Dramma lirico in cinque atti

Libretto di François-Joseph Méry e Camille Du Locle

Traduzione italiana di Achille De Lauzières e Angelo Zanardini

Musica di GIUSEPPE VERDI

Edizione integrale della versione in 5 atti, a cura di U. Günther e L. Petazzoni

Editore Casa Ricordi, Milano

Produzione Festival di Salisburgo

Direttore MYUNG-WHUN CHUNG

Regia PETER STEIN

Scene FERDINAND WÖGERBAUER

Costumi ANNA MARIA HEINREICH

Luci JOACHIM BARTH

****

Personaggi e interpreti principali

Don Carlo, Infante di Spagna Francesco Meli

Filippo II, Re di Spagna Ferruccio Furlanetto

Rodrigo, Marchese di Posa Simone Piazzola

Il Grande Inquisitore Orlin Anastassov

Elisabetta di Valois Krassimira Stoyanova

La Principessa d’Eboli Ekaterina Semenchuk

Tebaldo Theresa Zisser

Un frate Martin Summer*

Conte di Lerma / Araldo reale Azer Zada*

Voce dal cielo Céline Mellon*

CORO E ORCHESTRA DEL TEATRO ALLA SCALA

Maestro del Coro BRUNO CASONI

*Allievi Accademia di perfezionamento per cantanti lirici del Teatro alla Scala

———

Date:

Martedì 17 gennaio 2017 ore 18.30 ~ prima rappresentazione

Domenica 22 gennaio 2017 ore 18.30 ~ turno C

Giovedì 26 gennaio 2017 ore 18.30 ~ turno A

Domenica 29 gennaio 2017 ore 14.30 ~ turno G La Scala UNDER30

Mercoledì 1 febbraio 2017 ore 18.30 ~ turno D

Sabato 4 febbraio 2017 ore 18.30 ~ turno E

Mercoledì 8 febbraio 2017 ore 18.30 ~ turno B

Domenica 12 febbraio 2017 ore 14.30 ~ fuori abbonamento

———-

Prezzi: da 250 a 15 euro

Infotel 02 72 00 37 44

www.teatroallascala.org

———

Dal 17 gennaio al 12 febbraio torna in scena alla Scala per otto recite Don Carlo nella versione in cinque atti. Sul podio un verdiano di rango, Myung-Whun Chung, l’allievo di Giulini che, dopo anni di sodalizio con il Teatro e l’orchestra che ha diretto in titoli di Šostakovič, Mozart e Puccini oltre a decine di concerti con la Filarmonica, ha conquistato l’anno scorso pubblico e critica con il suo primo titolo del compositore di Busseto alla Scala, un Simon Boccanegra umbratile e sensibilissimo.
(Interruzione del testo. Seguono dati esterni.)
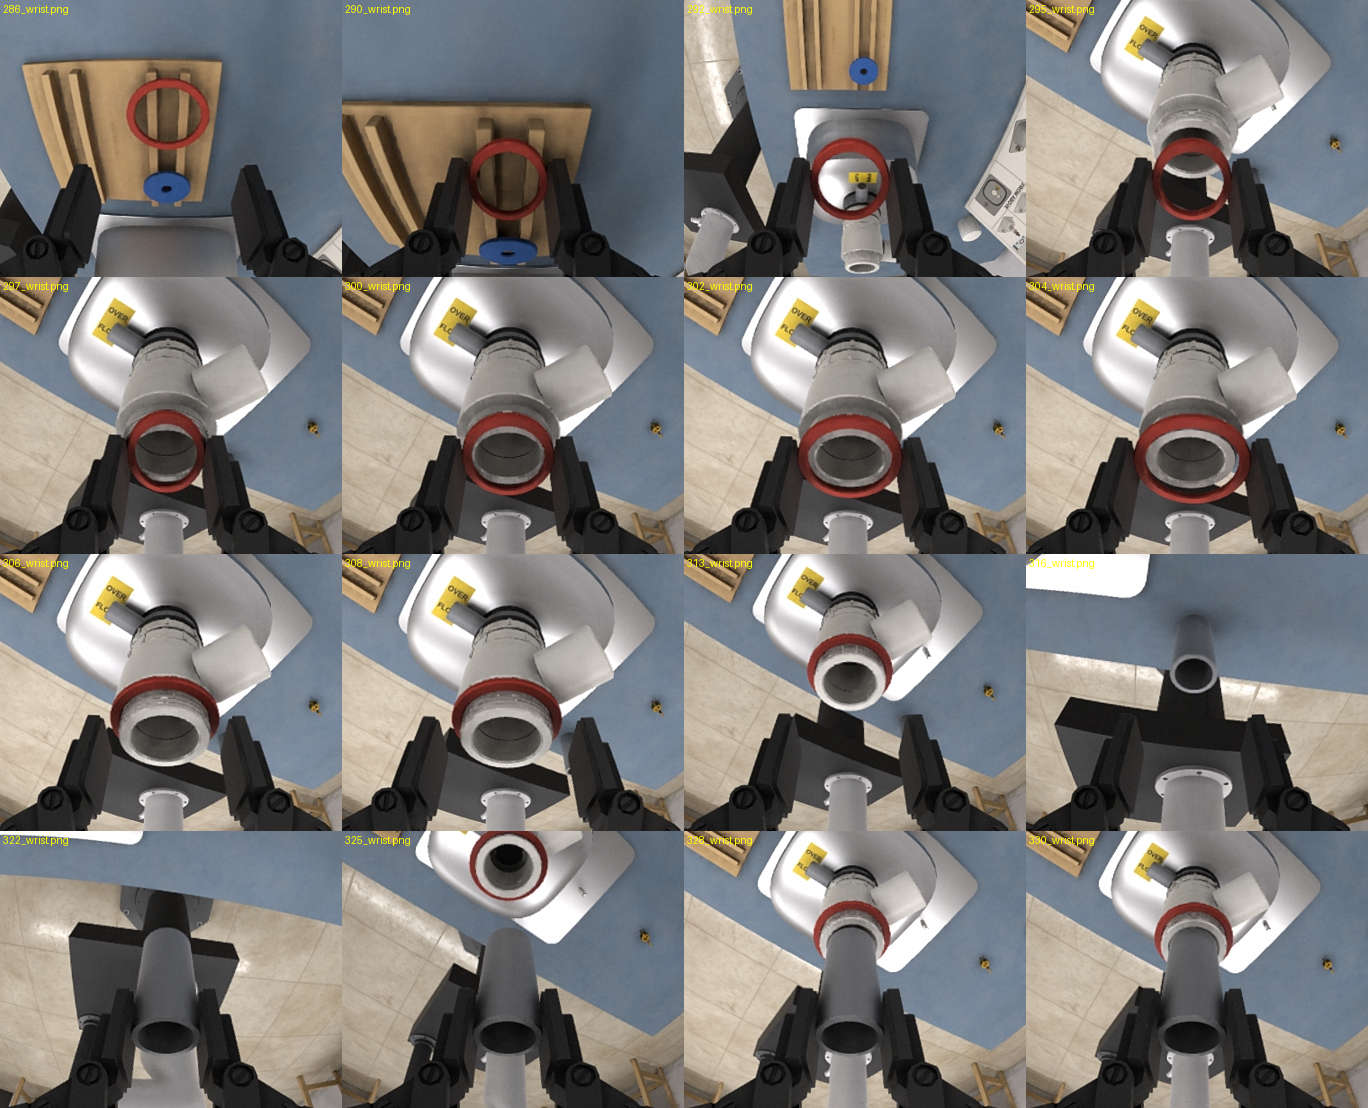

In scena per Don Carlo una compagnia all’altezza dell’occasione: Francesco Meli, dopo l’affermazione in Giovanna d’Arco lo scorso 7 dicembre e ne I due Foscari, torna debuttando in uno dei grandi ruoli del Verdi maturo prima di ritrovare Anna Netrebko ne La traviata a marzo. Accanto a lui è Krassimira Stoyanova, applaudita alla Scala in Der Rosenkavalier ma anche come Amelia in Simon Boccanegra, proprio con il M° Chung. Una certezza il Filippo II di Ferruccio Furlanetto, già autorevolissimo interprete nell’edizione diretta da Daniele Gatti che inaugurò la Stagione 2008/2009; Eboli ha la voce di Ekaterina Semenchuk, Posa è Simone Piazzola e l’Inquisitore Orlin Anastassov. Lo spettacolo è quello firmato da Peter Stein per la regia e da Ferdinand Wögerbauer per le scene andato in scena nel 2013 al Festival di Salisburgo.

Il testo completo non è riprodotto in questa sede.